An announcement from the community organizing group Acorn this month that they had registered 1.3 million new voters was an overstatement, according to the New York Times.
An announcement from the community organizing group Acorn this month that they had registered 1.3 million new voters was an overstatement, according to the New York Times.
Voter fraud allegations by John McCain and Republican Party officials in recent days appear intended to cast doubt on the legitimacy of the Nov. 4 presidential election.
Although the Republicans don’t say this, their comments could be aimed at several goals, experts said, ranging from simply energizing their conservative base to laying the groundwork for possible election challenges.
In any case, spokesmen for both the national Republican Party and the McCain campaign don’t deny the implication that their comments raise questions about the legitimacy of the election outcome.
“I hope the election does not have this problem,” said McCain campaign manager Rick Davis, when asked Friday whether he was suggesting the election outcome could be illegitimate. “We’ve got 18 days. We think
John McCain could win this election, and we don’t want a pall cast on it.”

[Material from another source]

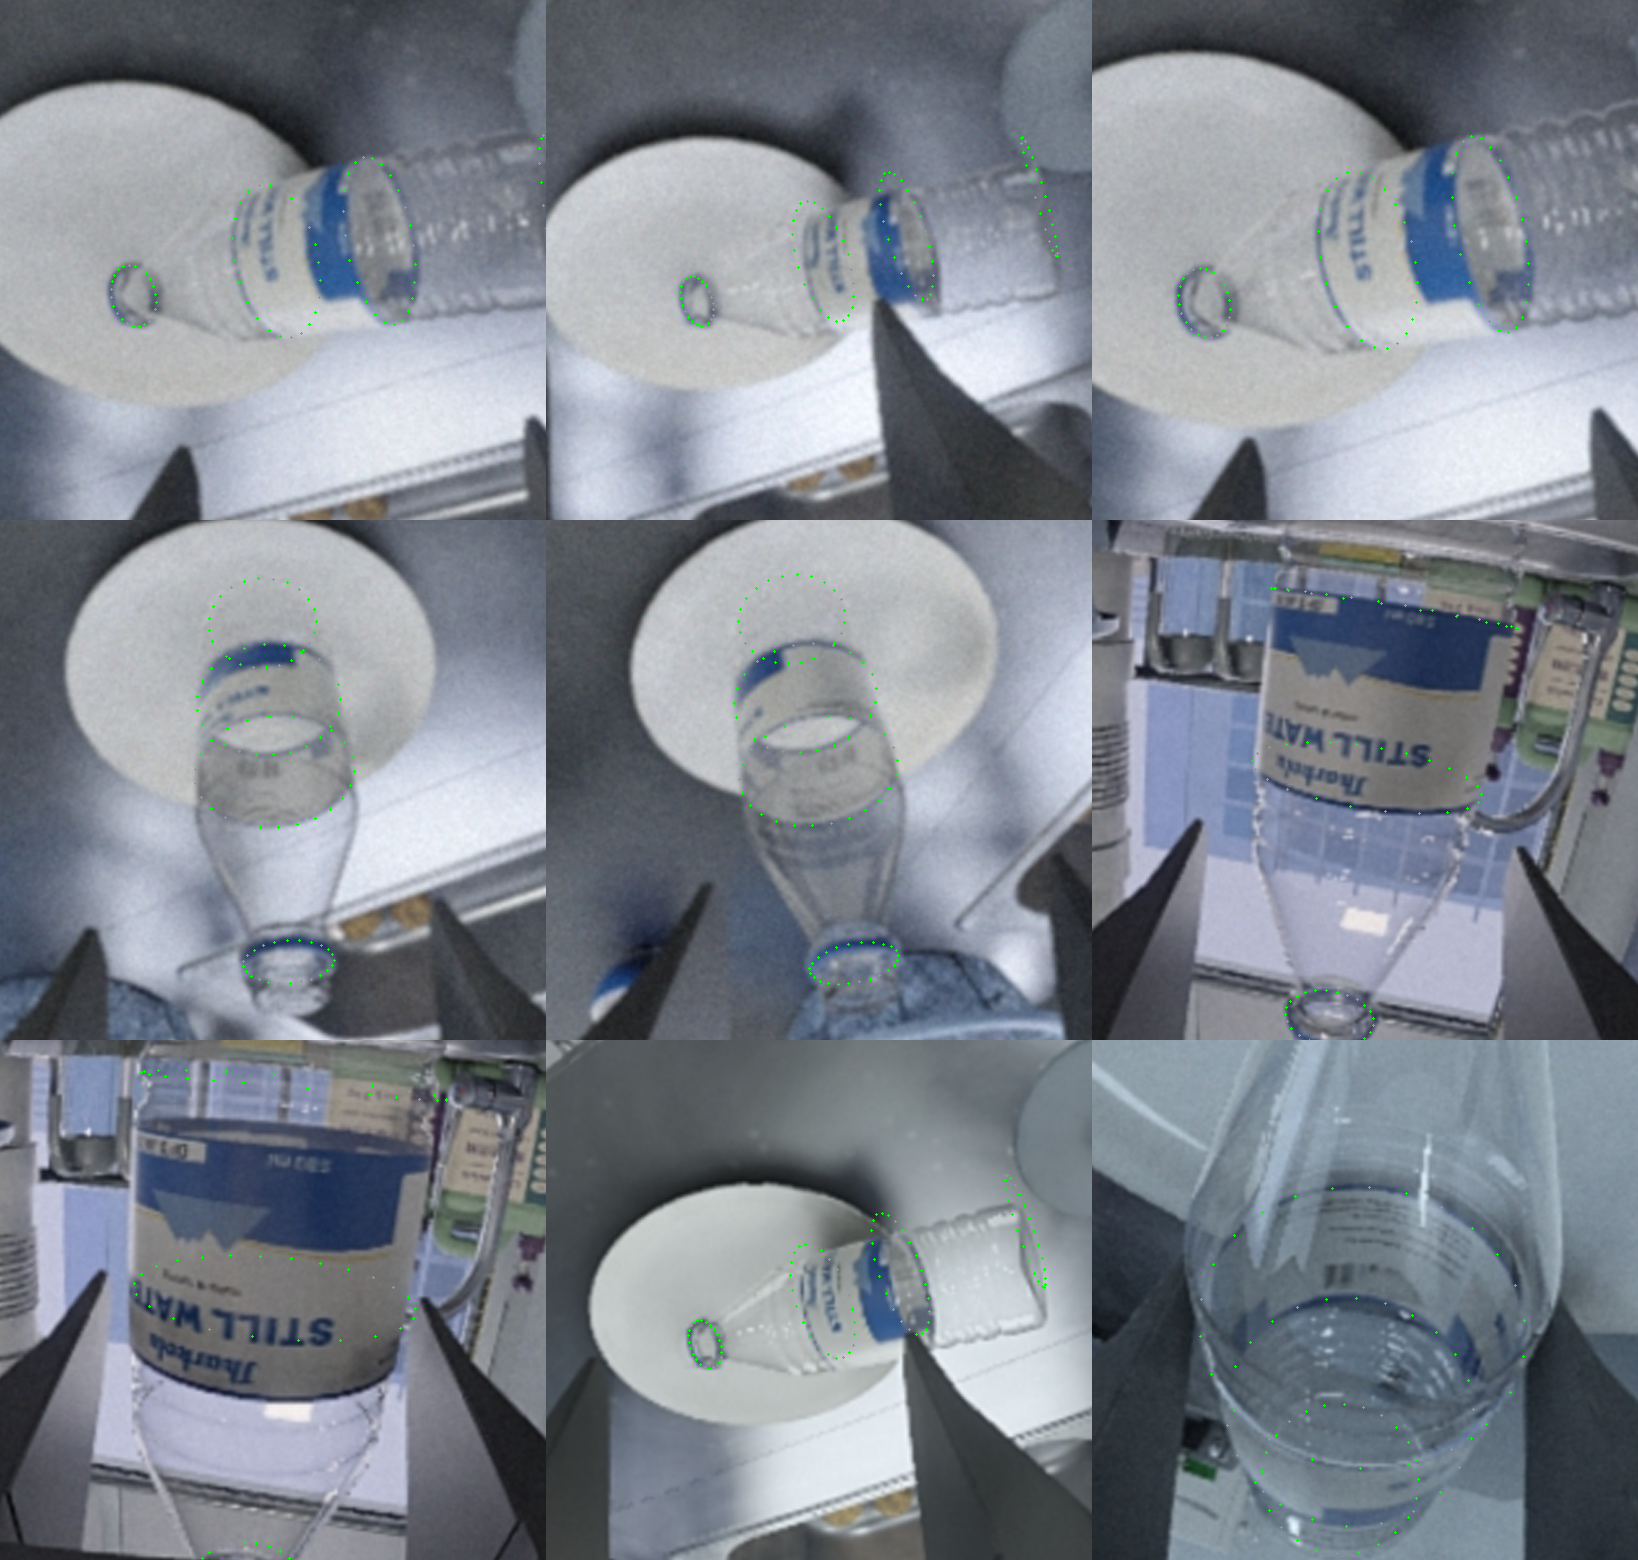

Meanwhile, the Barack Obama campaign charged Friday that the U.S. Justice Department is collaborating with the GOP in seeking to create doubt about the validity of the election process.
That accusation, from Obama campaign general counsel Bob Bauer, was based on a news story leaked from the Justice Department, saying that the FBI was investigating charges of voter fraud against the Association of Community Organizations for Reform Now, or ACORN, a liberal group that has done voter registration work nationwide.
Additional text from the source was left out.